Samstag, 26. Oktober 2019, bei Cimarosas “Cleopatra”

Wohl mein ganzes Leben hindurch, also sicher tausende Male, habe ich ein Ende, meist einfach das der Woche, als neuen Anfang betrachtet, als Möglichkeit dazu, so wie Kant von den Bedingungen der Möglichkeit für Erkenntnis etwa spricht, zumindest. Welche Bedingungen müssen gegeben sein, damit etwas möglich wird? Oft genug, nachdem ich immer wieder am Schreiben gehindert worden war, hatte ich darauf mit dem Wochenende geantwortet, was natürlich meiner unsterblichen Naivität geschuldet war, denn was enttäuscht mehr als das Wochenende? Nun, wie auch immer. Mag es so bleiben.

Am Morgen lag Nebel über dem Garten. Ich setzte mich an das offene Fenster, noch im Nachtzeug, und las seit langem mal wieder einige Seiten noch vor dem Frühstück.
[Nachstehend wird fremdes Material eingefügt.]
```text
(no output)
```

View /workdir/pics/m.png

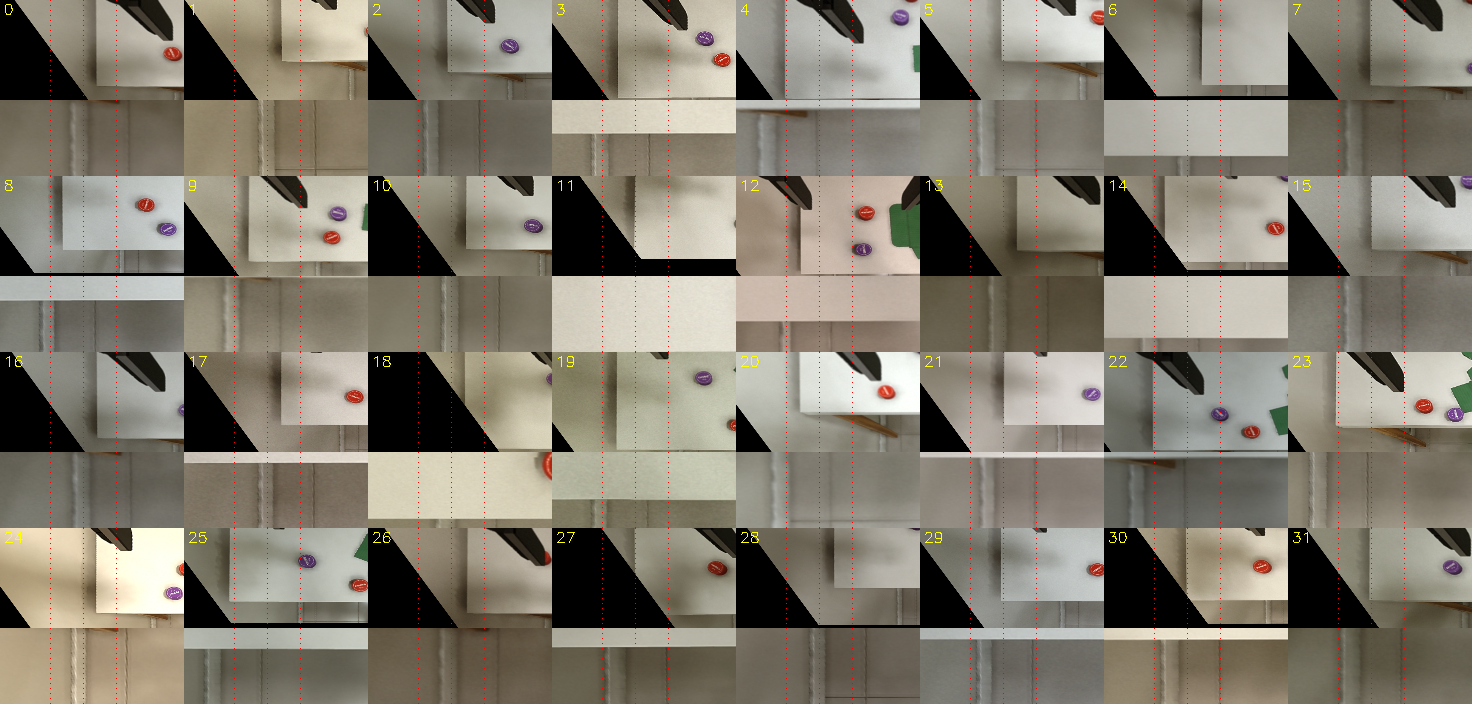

Es waren Handkes Schilderungen vor seinem Aufbruch aus der Niemandsbucht, wie er sie in der Obstdiebin mit einer ganz eigentümlichen Ruhe entwickelt.

Es ist wohl ein Abschiedsbuch, auch wenn es von einem neuen Aufbruch erzählt. Ich umrundete das Haus wie schon so oft für eine länger gedachte Abwesenheit. Doch war mein Gefühl dabei ein anderes, noch nie derart sich mir aufdrängendes: ein Abschiedsschmerz, zwar wie wiederum schon oft, aber gesteigert zu einem: Für immer.

Die Liebste hat es mir geschenkt, nachdem sie gestern in der Nacht nach einem langen Tag an der Mannheimer Opernschule und danach dann von ihren Kursen in Mainz zurückkehrte. Der Verkäufer der Dom-Buchhandlung, erzählte sie, habe, als sie eine Verpackung als Geschenk erbat, gefragt, ob er den rückseitigen Preisaufdruck unter einem Aufkleber verbergen solle. Sie habe zu ihm gesagt: Auf keinen Fall. Mein Mann hat so viele Bücher. Er weiß, was Bücher kosten. Das wäre nun wirklich lächerlich.

Ich bin gespannt, wohin mich Handkes Aufbruch führen wird. Er hat das Buch als das “Letzte Epos” bezeichnet. Aber es geht ja immer nach Westen, wie Gabriel in Joyce’ letzter Novelle sagen würde.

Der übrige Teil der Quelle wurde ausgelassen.